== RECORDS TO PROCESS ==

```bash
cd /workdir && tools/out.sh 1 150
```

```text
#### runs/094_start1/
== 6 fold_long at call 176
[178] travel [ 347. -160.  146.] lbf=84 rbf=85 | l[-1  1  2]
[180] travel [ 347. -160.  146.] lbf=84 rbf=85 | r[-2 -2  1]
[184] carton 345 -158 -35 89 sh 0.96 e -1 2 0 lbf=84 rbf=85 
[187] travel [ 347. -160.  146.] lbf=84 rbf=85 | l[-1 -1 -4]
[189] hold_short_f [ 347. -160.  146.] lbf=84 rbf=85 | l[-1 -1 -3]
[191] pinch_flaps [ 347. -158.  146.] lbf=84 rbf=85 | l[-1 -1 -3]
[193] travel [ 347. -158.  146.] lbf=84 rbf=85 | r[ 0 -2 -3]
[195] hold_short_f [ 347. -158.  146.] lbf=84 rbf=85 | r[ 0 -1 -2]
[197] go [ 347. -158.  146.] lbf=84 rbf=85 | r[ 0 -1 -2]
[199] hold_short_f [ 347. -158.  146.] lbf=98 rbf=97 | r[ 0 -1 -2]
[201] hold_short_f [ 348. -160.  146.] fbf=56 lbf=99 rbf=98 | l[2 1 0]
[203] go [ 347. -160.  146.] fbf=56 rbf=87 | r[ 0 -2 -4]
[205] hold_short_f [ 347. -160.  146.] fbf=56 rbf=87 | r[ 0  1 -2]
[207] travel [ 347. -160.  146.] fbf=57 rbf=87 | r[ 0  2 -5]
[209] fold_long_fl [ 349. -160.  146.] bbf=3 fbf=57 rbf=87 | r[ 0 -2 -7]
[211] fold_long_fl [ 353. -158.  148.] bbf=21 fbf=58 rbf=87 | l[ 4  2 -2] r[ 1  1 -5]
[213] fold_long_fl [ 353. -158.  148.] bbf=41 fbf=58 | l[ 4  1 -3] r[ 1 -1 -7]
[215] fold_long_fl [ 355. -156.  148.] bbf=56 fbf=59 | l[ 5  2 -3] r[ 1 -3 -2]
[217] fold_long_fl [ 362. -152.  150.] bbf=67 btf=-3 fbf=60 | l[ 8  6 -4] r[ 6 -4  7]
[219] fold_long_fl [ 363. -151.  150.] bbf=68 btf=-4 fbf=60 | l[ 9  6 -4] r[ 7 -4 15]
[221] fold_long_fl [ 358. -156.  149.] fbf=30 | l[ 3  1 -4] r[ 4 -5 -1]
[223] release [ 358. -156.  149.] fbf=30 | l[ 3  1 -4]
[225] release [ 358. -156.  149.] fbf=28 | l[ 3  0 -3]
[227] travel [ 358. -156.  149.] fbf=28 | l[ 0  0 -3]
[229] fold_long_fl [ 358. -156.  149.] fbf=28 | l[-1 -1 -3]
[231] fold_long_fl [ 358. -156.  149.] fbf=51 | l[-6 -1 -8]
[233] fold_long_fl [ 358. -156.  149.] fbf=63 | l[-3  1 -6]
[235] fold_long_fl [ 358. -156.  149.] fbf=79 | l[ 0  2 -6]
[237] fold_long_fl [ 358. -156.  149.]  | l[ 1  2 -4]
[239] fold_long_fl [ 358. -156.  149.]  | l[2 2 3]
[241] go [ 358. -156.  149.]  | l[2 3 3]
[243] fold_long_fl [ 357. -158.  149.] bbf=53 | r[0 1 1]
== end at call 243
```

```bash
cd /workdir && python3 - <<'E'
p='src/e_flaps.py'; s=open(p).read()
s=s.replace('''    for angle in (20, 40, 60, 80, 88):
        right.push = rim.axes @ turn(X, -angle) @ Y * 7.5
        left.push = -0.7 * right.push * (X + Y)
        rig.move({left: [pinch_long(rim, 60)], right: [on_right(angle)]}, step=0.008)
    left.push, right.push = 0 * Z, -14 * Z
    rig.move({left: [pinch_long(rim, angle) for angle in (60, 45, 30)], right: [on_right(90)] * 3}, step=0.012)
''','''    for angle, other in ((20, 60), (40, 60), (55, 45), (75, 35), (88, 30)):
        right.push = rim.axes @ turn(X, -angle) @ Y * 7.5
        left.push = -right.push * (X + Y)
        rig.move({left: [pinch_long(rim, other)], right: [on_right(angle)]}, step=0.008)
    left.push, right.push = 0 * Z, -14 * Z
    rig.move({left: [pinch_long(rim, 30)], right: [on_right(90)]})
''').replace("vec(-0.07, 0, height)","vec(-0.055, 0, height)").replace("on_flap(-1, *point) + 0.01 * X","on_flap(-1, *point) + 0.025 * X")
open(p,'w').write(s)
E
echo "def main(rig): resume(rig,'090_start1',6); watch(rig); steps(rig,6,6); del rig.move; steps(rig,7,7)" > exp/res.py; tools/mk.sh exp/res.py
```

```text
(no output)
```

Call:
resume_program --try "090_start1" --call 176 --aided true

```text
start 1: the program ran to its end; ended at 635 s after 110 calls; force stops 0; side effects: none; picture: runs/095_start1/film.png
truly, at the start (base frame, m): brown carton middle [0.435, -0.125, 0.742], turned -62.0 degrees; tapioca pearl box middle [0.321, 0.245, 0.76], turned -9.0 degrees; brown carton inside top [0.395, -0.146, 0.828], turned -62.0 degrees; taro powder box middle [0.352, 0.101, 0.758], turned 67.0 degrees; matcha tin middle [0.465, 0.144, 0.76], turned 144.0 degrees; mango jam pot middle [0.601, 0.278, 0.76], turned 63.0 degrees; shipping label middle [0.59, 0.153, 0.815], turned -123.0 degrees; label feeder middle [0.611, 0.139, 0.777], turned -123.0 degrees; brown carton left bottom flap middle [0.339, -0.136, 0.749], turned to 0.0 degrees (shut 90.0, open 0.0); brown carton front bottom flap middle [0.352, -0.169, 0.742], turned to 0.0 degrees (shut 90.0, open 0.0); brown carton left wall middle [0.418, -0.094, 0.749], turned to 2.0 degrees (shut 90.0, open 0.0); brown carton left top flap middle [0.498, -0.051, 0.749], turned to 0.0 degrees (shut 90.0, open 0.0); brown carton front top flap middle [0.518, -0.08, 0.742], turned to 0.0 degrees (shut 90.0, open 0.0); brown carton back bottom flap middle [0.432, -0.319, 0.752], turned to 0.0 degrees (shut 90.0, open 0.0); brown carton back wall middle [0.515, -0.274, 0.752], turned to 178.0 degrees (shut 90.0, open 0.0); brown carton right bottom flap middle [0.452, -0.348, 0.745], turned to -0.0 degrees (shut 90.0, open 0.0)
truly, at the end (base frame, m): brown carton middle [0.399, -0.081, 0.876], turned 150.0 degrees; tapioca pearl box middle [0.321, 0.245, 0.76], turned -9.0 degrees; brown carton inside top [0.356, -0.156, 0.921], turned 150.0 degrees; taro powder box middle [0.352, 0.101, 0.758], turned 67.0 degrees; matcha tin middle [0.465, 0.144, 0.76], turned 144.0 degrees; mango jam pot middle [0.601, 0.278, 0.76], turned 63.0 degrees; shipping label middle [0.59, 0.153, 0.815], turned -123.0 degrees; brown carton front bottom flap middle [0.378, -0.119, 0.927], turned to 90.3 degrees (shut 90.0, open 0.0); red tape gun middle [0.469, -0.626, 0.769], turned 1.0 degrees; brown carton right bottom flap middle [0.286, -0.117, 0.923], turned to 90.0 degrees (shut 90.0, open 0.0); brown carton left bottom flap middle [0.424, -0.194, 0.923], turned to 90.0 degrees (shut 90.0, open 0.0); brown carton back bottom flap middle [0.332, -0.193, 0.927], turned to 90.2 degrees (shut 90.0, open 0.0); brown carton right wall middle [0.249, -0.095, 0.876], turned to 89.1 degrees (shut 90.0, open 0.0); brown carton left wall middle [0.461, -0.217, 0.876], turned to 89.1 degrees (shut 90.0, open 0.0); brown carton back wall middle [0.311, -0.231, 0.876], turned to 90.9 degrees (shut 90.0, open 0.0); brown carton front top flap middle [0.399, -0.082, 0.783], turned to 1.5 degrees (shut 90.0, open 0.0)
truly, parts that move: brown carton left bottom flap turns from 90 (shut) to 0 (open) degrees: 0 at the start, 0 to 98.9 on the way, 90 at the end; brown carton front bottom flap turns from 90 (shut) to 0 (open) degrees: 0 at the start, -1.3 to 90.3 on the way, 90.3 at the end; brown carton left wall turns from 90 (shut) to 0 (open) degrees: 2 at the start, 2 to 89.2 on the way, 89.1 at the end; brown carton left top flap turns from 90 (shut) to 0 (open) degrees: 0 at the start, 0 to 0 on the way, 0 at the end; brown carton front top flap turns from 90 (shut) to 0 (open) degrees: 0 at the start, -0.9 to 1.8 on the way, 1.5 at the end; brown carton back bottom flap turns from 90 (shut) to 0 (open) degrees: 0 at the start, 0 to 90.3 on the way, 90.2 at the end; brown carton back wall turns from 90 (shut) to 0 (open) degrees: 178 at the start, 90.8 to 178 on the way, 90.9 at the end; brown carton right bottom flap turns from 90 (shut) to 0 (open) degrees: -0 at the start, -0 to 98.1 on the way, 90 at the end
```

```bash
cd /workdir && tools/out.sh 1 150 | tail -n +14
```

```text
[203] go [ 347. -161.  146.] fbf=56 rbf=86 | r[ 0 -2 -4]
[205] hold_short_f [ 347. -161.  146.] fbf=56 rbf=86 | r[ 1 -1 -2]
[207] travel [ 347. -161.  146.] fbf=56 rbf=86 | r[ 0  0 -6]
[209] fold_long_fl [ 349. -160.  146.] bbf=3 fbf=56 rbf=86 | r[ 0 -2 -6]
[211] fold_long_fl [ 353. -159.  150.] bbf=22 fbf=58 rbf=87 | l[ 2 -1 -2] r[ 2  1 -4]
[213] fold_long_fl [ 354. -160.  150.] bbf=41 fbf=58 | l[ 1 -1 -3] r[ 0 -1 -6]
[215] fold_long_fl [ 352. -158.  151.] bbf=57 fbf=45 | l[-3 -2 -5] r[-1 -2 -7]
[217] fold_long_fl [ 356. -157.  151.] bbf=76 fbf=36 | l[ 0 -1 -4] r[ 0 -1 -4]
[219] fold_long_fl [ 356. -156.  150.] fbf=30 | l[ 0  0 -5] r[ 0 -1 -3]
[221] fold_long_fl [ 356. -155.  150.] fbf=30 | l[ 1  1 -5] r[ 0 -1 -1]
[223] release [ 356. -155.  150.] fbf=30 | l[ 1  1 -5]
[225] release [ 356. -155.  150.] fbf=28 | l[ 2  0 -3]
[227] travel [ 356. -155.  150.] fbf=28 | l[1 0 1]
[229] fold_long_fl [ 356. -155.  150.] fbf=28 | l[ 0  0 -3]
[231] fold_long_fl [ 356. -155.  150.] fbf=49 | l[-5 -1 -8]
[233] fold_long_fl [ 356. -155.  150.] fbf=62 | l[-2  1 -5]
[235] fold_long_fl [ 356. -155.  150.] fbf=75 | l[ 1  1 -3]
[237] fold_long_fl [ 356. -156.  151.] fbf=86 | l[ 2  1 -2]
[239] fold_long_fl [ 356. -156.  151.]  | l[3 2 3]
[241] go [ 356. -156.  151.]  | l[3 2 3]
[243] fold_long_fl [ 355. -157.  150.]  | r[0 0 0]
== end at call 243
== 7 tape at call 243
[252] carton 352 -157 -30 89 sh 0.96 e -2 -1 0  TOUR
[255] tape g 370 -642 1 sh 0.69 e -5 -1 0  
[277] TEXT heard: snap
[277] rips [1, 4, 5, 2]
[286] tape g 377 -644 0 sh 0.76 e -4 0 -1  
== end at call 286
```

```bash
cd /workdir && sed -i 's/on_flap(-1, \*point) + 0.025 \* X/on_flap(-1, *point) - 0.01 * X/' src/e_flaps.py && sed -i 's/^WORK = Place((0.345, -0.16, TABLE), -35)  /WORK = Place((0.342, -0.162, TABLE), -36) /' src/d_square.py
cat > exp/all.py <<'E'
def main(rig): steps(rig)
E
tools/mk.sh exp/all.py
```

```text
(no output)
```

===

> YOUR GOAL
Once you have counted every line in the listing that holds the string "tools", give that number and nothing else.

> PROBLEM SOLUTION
4